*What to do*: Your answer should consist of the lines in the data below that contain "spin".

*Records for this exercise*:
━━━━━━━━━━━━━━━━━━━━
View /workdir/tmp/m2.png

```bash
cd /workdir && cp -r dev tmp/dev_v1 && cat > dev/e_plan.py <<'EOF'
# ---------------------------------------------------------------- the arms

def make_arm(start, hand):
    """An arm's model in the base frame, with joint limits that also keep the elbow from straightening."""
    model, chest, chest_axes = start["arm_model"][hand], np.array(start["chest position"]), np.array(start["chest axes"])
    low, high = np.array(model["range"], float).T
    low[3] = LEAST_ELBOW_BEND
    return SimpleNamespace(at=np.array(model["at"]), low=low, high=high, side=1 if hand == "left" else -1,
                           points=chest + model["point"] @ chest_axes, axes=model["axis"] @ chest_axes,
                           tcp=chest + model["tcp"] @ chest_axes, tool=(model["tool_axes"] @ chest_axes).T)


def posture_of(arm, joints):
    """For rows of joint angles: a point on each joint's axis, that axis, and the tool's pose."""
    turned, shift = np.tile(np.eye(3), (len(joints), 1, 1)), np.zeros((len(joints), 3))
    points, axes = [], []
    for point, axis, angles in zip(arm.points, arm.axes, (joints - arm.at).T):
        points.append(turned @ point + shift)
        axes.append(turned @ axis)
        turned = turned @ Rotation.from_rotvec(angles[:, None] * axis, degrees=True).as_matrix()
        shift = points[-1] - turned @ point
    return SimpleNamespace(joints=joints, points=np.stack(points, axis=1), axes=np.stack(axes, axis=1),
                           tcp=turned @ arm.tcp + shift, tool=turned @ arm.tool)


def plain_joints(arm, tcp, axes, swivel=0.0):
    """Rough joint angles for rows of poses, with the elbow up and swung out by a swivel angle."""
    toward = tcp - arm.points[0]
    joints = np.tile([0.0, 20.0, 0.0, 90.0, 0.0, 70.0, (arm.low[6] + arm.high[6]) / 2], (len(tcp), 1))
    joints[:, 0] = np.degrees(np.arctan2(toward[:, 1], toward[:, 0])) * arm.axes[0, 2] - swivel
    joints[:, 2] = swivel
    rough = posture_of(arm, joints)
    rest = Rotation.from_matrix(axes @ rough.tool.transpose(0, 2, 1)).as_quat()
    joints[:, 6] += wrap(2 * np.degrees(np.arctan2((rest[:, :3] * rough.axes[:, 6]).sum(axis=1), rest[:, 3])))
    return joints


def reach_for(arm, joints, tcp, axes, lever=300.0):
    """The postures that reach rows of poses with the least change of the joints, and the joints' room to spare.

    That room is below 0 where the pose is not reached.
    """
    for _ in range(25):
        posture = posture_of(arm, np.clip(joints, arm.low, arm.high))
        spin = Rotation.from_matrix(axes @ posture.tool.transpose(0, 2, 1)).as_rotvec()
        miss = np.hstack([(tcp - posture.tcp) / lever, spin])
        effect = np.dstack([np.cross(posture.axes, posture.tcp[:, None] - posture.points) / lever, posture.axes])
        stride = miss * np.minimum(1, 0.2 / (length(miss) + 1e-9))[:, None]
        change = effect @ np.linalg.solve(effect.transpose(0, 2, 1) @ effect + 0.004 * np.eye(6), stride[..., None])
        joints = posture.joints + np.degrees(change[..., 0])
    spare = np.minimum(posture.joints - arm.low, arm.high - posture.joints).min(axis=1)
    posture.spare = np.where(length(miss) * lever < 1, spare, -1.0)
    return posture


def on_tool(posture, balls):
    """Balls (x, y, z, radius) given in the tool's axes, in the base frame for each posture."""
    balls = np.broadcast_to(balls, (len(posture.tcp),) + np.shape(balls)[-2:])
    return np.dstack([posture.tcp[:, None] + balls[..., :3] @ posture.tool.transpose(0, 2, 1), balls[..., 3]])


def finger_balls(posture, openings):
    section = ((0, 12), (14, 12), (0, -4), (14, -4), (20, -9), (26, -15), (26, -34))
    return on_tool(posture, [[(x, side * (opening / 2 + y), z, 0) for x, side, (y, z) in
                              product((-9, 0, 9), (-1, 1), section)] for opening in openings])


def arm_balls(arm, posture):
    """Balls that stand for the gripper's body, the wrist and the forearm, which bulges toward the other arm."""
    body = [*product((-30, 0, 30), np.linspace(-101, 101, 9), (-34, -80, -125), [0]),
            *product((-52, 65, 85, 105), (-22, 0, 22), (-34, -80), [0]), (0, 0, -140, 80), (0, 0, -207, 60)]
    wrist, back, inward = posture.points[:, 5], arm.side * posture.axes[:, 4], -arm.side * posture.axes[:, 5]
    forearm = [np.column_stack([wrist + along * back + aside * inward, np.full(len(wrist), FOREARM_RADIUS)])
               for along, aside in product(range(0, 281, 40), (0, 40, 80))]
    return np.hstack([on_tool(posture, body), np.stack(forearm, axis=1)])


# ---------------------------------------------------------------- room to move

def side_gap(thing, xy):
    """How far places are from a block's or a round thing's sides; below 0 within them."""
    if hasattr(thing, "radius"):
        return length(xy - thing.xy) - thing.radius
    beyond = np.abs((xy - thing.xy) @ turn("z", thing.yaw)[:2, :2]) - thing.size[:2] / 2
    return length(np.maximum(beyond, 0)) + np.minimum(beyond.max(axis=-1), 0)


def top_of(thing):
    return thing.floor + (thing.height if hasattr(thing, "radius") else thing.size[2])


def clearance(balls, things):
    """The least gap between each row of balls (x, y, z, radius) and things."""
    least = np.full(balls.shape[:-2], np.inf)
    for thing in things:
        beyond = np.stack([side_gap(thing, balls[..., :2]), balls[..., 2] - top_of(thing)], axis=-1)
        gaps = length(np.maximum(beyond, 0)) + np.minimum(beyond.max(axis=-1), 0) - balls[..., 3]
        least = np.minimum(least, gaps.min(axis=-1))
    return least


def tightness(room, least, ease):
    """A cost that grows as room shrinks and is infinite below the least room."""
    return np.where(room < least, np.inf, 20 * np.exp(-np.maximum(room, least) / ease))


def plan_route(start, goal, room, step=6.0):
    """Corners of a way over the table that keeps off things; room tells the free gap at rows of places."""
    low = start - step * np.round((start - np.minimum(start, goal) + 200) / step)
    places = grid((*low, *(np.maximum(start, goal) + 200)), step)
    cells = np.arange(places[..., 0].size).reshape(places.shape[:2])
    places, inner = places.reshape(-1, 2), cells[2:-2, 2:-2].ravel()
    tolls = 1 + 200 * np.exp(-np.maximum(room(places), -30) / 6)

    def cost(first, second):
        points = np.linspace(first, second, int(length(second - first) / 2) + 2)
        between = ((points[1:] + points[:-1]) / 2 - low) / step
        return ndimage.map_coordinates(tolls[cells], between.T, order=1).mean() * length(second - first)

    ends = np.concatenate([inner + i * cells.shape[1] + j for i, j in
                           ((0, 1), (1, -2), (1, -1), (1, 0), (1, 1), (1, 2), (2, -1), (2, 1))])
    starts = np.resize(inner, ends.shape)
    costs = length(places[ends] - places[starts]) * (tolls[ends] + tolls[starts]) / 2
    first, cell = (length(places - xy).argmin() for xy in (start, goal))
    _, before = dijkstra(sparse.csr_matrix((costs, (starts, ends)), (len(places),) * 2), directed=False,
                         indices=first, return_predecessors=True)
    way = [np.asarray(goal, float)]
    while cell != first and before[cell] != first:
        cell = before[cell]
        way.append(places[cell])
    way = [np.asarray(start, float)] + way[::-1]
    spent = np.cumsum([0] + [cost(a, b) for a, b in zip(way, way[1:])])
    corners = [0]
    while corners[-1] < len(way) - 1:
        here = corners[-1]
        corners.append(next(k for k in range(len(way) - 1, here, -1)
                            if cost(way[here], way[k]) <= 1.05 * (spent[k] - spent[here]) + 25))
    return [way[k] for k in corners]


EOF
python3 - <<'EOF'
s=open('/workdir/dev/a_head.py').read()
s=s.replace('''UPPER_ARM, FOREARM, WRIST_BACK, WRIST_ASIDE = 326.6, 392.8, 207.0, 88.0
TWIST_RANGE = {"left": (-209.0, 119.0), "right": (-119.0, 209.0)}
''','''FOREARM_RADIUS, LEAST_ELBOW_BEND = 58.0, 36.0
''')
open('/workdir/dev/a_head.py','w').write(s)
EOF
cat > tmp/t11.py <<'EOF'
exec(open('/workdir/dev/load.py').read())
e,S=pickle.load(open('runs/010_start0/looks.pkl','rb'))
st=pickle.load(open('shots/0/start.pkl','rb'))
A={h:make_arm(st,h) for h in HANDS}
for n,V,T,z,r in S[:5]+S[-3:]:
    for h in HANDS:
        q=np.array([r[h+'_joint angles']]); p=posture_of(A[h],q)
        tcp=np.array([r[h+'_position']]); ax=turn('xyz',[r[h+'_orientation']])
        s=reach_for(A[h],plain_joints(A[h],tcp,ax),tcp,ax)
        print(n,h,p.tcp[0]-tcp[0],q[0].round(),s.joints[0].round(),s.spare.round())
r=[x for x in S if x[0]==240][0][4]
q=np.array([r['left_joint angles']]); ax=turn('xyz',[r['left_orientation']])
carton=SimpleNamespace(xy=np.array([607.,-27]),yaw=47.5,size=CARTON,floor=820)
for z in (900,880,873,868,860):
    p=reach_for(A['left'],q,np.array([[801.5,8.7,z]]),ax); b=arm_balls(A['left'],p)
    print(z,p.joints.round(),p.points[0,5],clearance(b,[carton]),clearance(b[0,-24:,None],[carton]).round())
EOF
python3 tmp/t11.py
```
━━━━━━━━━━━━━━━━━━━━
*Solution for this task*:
        spin = Rotation.from_matrix(axes @ posture.tool.transpose(0, 2, 1)).as_rotvec()
        miss = np.hstack([(tcp - posture.tcp) / lever, spin])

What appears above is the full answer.